UK AI chip startup Fractile has raised $220 million in Series B funding, adding fresh capital to its effort to build hardware for one of AI’s biggest emerging bottlenecks: inference.
As AI models take on longer, more complex tasks, the cost and speed of generating outputs are becoming a major constraint. Solving that problem, according to Fractile, will require a complete rethink on the chips that power frontier AI systems.
Table of Contents
- Fractile Targets the Inference Issue
- The Series B Round
- Why Inference Is AI's Growing Problem
- Fractile’s UK Expansion Plans
- Anthropic Reportedly Shows Interest
- Fractile Looks Beyond Today’s GPU Limits
Fractile Targets the Inference Issue
Fractile is developing chips based on in-memory compute, an approach that allows calculations to happen directly inside computer memory. The objective is to reduce the time, energy and cost associated with moving data between memory and processors.
That goal is paramount as inference — the process of running an AI model to generate answers, code, reasoning steps or other outputs — becomes increasingly expensive as models are used for more complex work.
In a blog post announcing the funding, Fractile said some advanced AI workloads already require outputs reaching tens of millions of tokens. At current speeds, the company argued, those workloads can take far too long to be practical at scale.
The Series B Round
The $220 million round was led by Accel, Factorial Funds and Peter Theil's Founders Fund. Other participants included:
- Conviction
- Gigascale
- O1A
- Felicis
- Buckley Ventures
- 8VC
Fractile said the funding will help accelerate its path toward getting its first AI chips and systems into customers’ hands.
The company has also drawn backing from notable technology executives. Former Arm and Acorn Computers executive Stan Boland previously invested in Fractile, along with entrepreneur Hermann Hauser, Wayve co-founder Amar Shah and former Intel CEO Pat Gelsinger.
Why Inference Is AI's Growing Problem
Much of the AI infrastructure conversation has centered on training large models. But as generative AI moves deeper into production, inference is becoming a critical cost center.
Training creates the model. Inference runs it every time a user or system asks it to do something. That makes inference especially important for enterprise AI use cases such as:
- AI coding assistants
- Drug discovery workflows
- Materials research
- Long-context enterprise agents
- Other multi-step AI systems that generate large volumes of output
Existing chip architectures are constrained by memory bandwidth, making it harder to run large AI models quickly and economically. According to Fractile founder and CEO Walter Goodwin, faster inference could help turn workloads that currently take weeks or months into tasks that can be completed in days or hours.
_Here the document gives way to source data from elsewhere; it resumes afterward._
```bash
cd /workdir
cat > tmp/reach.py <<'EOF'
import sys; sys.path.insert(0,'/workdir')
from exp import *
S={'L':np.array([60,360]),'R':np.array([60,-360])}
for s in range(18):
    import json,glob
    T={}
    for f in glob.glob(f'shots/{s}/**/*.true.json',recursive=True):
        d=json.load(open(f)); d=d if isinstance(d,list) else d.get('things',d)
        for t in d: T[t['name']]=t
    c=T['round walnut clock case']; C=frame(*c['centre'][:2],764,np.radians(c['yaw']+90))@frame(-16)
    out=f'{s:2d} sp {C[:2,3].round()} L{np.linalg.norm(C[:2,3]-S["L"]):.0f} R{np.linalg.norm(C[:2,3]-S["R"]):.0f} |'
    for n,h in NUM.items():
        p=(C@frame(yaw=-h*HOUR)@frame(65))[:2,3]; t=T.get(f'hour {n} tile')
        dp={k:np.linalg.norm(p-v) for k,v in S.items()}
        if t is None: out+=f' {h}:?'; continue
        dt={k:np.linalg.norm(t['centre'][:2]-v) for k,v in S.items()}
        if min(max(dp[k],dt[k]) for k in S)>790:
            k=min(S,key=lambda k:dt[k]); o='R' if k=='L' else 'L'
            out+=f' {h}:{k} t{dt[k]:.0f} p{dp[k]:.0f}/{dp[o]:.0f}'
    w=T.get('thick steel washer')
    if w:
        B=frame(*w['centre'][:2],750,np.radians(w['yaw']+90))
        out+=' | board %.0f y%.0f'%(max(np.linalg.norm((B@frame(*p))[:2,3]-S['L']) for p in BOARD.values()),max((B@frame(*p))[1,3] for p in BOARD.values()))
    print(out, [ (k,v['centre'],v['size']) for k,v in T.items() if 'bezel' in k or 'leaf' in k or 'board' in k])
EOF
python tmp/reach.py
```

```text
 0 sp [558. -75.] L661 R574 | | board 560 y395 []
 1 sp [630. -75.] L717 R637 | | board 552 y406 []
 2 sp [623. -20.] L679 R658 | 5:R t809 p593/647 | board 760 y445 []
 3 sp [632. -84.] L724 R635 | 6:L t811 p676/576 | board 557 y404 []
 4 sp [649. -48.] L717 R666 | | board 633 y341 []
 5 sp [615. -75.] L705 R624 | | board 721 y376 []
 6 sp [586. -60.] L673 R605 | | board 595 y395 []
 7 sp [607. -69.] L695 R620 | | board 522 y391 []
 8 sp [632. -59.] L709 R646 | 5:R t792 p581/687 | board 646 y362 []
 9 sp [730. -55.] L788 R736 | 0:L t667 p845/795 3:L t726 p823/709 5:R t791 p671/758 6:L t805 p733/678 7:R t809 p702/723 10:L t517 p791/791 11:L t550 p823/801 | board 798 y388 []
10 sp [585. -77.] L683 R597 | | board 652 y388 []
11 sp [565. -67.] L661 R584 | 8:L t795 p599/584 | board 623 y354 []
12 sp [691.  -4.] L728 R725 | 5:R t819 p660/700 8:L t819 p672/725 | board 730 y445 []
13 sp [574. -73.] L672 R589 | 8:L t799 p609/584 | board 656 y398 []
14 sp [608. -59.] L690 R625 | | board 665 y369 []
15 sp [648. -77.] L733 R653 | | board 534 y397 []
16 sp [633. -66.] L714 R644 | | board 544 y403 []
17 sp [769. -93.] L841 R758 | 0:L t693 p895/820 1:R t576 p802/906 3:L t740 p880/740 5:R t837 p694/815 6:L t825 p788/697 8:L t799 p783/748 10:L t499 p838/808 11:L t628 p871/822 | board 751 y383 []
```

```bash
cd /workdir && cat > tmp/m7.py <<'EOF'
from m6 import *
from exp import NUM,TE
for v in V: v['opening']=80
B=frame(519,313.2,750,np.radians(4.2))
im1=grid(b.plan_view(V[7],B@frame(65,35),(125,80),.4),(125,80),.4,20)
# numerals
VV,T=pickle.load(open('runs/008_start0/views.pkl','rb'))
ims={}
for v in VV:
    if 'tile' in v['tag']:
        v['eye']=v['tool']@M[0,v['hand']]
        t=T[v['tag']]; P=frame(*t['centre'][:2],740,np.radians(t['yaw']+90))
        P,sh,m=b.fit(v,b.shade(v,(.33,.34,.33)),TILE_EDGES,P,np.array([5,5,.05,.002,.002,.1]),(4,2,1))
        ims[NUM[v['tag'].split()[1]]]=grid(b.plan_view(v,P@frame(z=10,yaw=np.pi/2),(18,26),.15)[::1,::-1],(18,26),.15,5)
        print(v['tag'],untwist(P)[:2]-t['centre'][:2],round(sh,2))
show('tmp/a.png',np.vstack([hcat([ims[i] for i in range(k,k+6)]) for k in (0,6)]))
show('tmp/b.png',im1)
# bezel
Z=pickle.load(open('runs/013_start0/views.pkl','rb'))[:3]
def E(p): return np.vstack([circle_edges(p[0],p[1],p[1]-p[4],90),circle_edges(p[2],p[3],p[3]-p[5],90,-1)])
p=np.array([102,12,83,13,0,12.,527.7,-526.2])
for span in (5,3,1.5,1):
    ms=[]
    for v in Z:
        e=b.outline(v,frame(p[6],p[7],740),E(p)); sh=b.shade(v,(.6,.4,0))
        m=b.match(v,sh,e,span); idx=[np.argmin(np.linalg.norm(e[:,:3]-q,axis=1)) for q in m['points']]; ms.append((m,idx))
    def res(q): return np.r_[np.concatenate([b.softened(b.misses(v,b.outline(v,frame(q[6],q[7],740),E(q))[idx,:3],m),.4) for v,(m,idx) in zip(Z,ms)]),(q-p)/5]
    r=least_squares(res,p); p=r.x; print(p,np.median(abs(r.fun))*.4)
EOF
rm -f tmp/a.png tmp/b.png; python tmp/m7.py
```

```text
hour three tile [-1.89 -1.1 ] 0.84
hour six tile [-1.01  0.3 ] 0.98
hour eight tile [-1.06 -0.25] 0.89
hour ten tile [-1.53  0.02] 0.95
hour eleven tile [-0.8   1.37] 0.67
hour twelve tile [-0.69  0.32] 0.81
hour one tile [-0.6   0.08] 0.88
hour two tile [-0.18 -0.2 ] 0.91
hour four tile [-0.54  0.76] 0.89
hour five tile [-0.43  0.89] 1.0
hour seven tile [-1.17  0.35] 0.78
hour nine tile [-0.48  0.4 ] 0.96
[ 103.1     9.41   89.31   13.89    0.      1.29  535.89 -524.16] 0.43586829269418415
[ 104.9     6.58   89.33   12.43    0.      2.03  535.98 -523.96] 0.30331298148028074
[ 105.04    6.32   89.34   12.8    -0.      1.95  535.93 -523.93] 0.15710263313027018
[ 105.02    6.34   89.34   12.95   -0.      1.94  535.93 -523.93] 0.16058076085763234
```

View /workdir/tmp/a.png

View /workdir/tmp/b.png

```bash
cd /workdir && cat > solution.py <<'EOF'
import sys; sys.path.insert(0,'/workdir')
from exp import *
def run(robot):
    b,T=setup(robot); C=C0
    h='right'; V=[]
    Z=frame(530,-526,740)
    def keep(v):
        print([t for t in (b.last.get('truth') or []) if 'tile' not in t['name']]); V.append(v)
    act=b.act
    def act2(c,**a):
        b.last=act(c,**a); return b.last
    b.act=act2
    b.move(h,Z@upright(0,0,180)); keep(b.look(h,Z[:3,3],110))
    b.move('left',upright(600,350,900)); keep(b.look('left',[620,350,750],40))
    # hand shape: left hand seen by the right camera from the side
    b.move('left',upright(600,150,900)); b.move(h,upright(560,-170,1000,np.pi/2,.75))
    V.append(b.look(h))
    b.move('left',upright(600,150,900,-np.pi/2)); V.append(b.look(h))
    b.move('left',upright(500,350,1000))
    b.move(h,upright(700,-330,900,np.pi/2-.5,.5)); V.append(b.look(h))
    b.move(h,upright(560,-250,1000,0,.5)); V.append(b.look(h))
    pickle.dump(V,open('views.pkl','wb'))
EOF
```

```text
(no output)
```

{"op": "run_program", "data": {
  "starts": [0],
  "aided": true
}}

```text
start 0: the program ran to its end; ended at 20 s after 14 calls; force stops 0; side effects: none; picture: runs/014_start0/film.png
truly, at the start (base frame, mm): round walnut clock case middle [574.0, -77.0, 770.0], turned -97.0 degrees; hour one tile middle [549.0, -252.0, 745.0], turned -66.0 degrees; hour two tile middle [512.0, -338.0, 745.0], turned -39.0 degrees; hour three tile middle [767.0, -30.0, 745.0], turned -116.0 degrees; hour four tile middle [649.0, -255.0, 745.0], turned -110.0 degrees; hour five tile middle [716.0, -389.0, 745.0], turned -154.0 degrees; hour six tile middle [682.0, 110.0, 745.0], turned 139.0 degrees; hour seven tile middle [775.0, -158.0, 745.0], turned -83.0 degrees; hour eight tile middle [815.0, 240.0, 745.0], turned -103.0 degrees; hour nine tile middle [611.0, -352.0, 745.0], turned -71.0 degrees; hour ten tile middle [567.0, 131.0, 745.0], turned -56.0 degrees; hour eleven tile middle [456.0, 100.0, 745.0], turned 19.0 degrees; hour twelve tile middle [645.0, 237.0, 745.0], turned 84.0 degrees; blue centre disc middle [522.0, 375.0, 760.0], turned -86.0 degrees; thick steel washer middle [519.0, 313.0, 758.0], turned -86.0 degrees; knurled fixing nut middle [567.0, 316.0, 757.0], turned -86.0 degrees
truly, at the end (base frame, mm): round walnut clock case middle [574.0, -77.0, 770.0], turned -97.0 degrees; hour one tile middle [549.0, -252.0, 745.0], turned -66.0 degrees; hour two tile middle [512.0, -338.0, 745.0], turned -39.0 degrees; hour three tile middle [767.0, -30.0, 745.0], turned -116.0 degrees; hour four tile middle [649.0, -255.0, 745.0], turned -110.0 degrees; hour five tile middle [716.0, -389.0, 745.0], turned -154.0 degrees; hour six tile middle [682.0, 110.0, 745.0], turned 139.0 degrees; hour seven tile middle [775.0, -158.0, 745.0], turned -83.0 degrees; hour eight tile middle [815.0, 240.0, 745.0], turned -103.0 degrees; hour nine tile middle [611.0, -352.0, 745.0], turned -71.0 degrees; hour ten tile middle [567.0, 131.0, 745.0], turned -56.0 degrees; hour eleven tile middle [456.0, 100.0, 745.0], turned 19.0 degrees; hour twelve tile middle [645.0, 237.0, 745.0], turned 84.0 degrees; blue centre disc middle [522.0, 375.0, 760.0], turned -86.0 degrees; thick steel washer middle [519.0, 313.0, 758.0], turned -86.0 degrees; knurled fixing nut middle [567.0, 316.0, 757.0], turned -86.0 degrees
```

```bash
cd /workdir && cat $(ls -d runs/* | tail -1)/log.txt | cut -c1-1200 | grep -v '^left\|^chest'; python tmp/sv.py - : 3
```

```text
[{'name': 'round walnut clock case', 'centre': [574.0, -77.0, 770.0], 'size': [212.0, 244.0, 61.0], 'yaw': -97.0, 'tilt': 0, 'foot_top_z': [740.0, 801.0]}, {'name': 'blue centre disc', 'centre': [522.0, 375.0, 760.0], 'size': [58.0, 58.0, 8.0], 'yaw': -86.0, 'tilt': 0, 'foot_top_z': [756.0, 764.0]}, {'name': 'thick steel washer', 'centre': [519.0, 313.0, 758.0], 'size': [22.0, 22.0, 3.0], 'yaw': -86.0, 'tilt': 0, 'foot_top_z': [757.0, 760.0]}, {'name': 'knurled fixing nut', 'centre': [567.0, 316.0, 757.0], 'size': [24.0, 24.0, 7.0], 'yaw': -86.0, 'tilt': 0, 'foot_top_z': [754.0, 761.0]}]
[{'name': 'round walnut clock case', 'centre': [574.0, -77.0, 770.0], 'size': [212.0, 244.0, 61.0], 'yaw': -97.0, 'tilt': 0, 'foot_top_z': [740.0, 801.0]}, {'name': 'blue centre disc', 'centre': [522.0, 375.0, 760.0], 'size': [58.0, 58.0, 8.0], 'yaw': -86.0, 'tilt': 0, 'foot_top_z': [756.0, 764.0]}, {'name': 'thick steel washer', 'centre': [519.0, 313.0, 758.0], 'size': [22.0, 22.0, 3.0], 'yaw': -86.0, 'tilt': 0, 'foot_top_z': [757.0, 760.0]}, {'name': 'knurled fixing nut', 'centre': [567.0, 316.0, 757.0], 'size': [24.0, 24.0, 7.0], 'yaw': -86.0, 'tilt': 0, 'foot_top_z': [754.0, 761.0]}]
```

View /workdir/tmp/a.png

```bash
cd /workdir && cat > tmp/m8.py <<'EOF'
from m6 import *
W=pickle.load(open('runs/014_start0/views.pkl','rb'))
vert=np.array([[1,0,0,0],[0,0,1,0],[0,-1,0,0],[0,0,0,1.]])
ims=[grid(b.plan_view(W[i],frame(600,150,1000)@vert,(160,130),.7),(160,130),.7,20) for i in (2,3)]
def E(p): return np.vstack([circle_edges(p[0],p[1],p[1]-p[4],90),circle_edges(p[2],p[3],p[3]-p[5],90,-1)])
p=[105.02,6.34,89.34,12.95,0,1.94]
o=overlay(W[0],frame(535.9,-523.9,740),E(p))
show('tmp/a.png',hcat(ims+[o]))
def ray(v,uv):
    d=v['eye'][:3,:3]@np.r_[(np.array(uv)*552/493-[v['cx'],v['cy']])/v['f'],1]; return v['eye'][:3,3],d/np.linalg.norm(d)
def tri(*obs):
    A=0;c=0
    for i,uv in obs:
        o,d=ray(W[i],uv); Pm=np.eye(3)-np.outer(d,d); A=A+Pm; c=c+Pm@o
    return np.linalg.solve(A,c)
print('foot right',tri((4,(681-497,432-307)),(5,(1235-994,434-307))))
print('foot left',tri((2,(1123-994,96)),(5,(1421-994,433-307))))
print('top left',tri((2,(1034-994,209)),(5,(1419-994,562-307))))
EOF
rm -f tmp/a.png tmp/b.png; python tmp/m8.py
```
"Faster speed is not just about going from 10 seconds to 100 milliseconds. It is about going from days, weeks, months — down to something that is much, much shorter."
- Walter Goodwin
Founder & CEO, Fractile
Fractile’s UK Expansion Plans
The Series B follows Fractile’s February 2026 announcement that it plans to invest £100 million, or about $135 million, in its UK operations over the next three years.
That expansion includes:
- Growing its existing sites in London and Bristol
- Creating a new hardware engineering facility in Bristol
- Hiring across the UK, the US and Taiwan
Fractile said it is currently recruiting in London, Bristol, San Francisco and Taipei.
Anthropic Reportedly Shows Interest
Fractile’s chips are not yet commercially available, but the company appears to be attracting early customer interest.
Earlier this month, The Information reported that Anthropic held discussions with Fractile about buying its inference chips once the hardware becomes available in 2027.
As frontier AI companies push toward larger models, longer context windows and more agentic workloads, they are also looking for ways to reduce their dependence on expensive, power-hungry infrastructure.
Fractile Looks Beyond Today’s GPU Limits
Fractile was founded in 2022 by Dr. Walter Goodwin, then a PhD student at the University of Oxford’s Robotics Institute.
In the company’s most recent funding announcement, it dubbed itself as a full-stack effort spanning AI research, foundry processes and chip design.
“Since founding, we’ve been working across the full stack, from foundational AI research to foundry process innovation to chip micro-architecture, to aggressively chase the most promising solutions and develop systems that break the trade-off curve, reject the inference pareto frontier of cost-versus-latency, and chart a course to changing what we can do with the world’s best AI models,” company officials wrote.
Nvidia GPUs still dominate the AI hardware market, but startups like Fractile are trying to carve out a role by targeting specific technical limits in today’s infrastructure. The opportunity is clear: if AI’s future depends on running increasingly long and complex workloads, inference hardware could become one of the next major competitive arenas.